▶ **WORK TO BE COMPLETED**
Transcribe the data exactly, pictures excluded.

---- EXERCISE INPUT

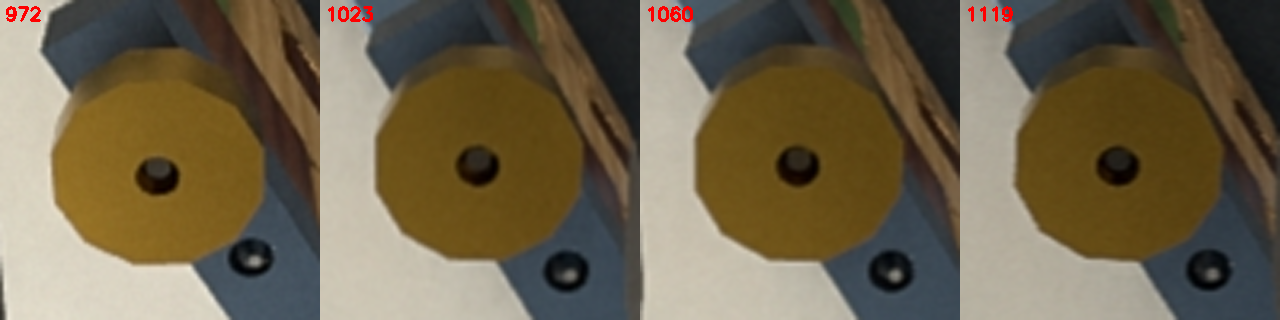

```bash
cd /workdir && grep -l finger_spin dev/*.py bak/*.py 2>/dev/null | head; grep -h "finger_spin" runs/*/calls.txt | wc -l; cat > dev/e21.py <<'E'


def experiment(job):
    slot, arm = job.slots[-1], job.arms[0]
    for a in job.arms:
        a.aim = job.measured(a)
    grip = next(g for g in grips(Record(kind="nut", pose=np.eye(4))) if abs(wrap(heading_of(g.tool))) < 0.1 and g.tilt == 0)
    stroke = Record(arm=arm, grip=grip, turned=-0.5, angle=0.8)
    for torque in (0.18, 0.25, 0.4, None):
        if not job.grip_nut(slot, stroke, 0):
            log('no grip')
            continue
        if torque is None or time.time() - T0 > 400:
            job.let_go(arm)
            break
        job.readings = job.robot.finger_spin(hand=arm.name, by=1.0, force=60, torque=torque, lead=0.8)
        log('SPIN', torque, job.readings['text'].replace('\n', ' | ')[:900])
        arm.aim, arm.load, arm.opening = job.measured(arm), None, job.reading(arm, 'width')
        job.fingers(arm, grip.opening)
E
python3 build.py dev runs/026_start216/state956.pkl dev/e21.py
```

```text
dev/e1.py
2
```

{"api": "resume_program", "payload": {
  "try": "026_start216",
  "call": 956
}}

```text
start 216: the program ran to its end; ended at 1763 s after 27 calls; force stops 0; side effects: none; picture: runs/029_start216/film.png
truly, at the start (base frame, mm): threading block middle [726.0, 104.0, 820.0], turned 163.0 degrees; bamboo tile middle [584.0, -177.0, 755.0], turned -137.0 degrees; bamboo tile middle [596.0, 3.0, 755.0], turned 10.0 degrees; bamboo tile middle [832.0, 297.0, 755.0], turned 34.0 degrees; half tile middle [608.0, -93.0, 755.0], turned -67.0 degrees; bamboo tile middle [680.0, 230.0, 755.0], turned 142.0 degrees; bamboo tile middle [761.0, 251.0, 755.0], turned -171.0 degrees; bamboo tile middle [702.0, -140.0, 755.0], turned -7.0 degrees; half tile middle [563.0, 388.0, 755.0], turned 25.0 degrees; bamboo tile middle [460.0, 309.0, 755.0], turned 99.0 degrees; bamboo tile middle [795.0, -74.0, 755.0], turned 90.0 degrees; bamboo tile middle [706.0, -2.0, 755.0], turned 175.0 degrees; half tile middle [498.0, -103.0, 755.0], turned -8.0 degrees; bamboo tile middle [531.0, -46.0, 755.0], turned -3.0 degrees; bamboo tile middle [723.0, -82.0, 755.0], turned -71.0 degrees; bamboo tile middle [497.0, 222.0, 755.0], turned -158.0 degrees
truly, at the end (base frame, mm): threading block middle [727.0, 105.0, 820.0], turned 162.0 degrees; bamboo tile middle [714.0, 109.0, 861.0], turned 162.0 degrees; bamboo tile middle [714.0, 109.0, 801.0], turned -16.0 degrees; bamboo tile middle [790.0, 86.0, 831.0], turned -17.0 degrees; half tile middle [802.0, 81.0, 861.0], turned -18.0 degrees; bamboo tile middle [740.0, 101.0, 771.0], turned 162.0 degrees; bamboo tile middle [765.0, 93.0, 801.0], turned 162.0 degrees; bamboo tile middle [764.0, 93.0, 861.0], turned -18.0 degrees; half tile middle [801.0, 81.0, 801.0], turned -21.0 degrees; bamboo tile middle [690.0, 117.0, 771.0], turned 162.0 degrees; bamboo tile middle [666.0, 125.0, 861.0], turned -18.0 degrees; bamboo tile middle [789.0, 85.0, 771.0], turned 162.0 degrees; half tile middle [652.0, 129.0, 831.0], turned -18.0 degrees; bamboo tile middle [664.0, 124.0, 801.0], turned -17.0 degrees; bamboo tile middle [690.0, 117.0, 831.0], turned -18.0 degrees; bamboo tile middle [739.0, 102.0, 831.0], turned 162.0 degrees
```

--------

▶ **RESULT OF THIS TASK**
```bash
cd /workdir && grep -l finger_spin dev/*.py bak/*.py 2>/dev/null | head; grep -h "finger_spin" runs/*/calls.txt | wc -l; cat > dev/e21.py <<'E'


def experiment(job):
    slot, arm = job.slots[-1], job.arms[0]
    for a in job.arms:
        a.aim = job.measured(a)
    grip = next(g for g in grips(Record(kind="nut", pose=np.eye(4))) if abs(wrap(heading_of(g.tool))) < 0.1 and g.tilt == 0)
    stroke = Record(arm=arm, grip=grip, turned=-0.5, angle=0.8)
    for torque in (0.18, 0.25, 0.4, None):
        if not job.grip_nut(slot, stroke, 0):
            log('no grip')
            continue
        if torque is None or time.time() - T0 > 400:
            job.let_go(arm)
            break
        job.readings = job.robot.finger_spin(hand=arm.name, by=1.0, force=60, torque=torque, lead=0.8)
        log('SPIN', torque, job.readings['text'].replace('\n', ' | ')[:900])
        arm.aim, arm.load, arm.opening = job.measured(arm), None, job.reading(arm, 'width')
        job.fingers(arm, grip.opening)
E
python3 build.py dev runs/026_start216/state956.pkl dev/e21.py
```

```text
dev/e1.py
2
```

{"api": "resume_program", "payload": {
  "try": "026_start216",
  "call": 956
}}

```text
start 216: the program ran to its end; ended at 1763 s after 27 calls; force stops 0; side effects: none; picture: runs/029_start216/film.png
truly, at the start (base frame, mm): threading block middle [726.0, 104.0, 820.0], turned 163.0 degrees; bamboo tile middle [584.0, -177.0, 755.0], turned -137.0 degrees; bamboo tile middle [596.0, 3.0, 755.0], turned 10.0 degrees; bamboo tile middle [832.0, 297.0, 755.0], turned 34.0 degrees; half tile middle [608.0, -93.0, 755.0], turned -67.0 degrees; bamboo tile middle [680.0, 230.0, 755.0], turned 142.0 degrees; bamboo tile middle [761.0, 251.0, 755.0], turned -171.0 degrees; bamboo tile middle [702.0, -140.0, 755.0], turned -7.0 degrees; half tile middle [563.0, 388.0, 755.0], turned 25.0 degrees; bamboo tile middle [460.0, 309.0, 755.0], turned 99.0 degrees; bamboo tile middle [795.0, -74.0, 755.0], turned 90.0 degrees; bamboo tile middle [706.0, -2.0, 755.0], turned 175.0 degrees; half tile middle [498.0, -103.0, 755.0], turned -8.0 degrees; bamboo tile middle [531.0, -46.0, 755.0], turned -3.0 degrees; bamboo tile middle [723.0, -82.0, 755.0], turned -71.0 degrees; bamboo tile middle [497.0, 222.0, 755.0], turned -158.0 degrees
truly, at the end (base frame, mm): threading block middle [727.0, 105.0, 820.0], turned 162.0 degrees; bamboo tile middle [714.0, 109.0, 861.0], turned 162.0 degrees; bamboo tile middle [714.0, 109.0, 801.0], turned -16.0 degrees; bamboo tile middle [790.0, 86.0, 831.0], turned -17.0 degrees; half tile middle [802.0, 81.0, 861.0], turned -18.0 degrees; bamboo tile middle [740.0, 101.0, 771.0], turned 162.0 degrees; bamboo tile middle [765.0, 93.0, 801.0], turned 162.0 degrees; bamboo tile middle [764.0, 93.0, 861.0], turned -18.0 degrees; half tile middle [801.0, 81.0, 801.0], turned -21.0 degrees; bamboo tile middle [690.0, 117.0, 771.0], turned 162.0 degrees; bamboo tile middle [666.0, 125.0, 861.0], turned -18.0 degrees; bamboo tile middle [789.0, 85.0, 771.0], turned 162.0 degrees; half tile middle [652.0, 129.0, 831.0], turned -18.0 degrees; bamboo tile middle [664.0, 124.0, 801.0], turned -17.0 degrees; bamboo tile middle [690.0, 117.0, 831.0], turned -18.0 degrees; bamboo tile middle [739.0, 102.0, 831.0], turned 162.0 degrees
```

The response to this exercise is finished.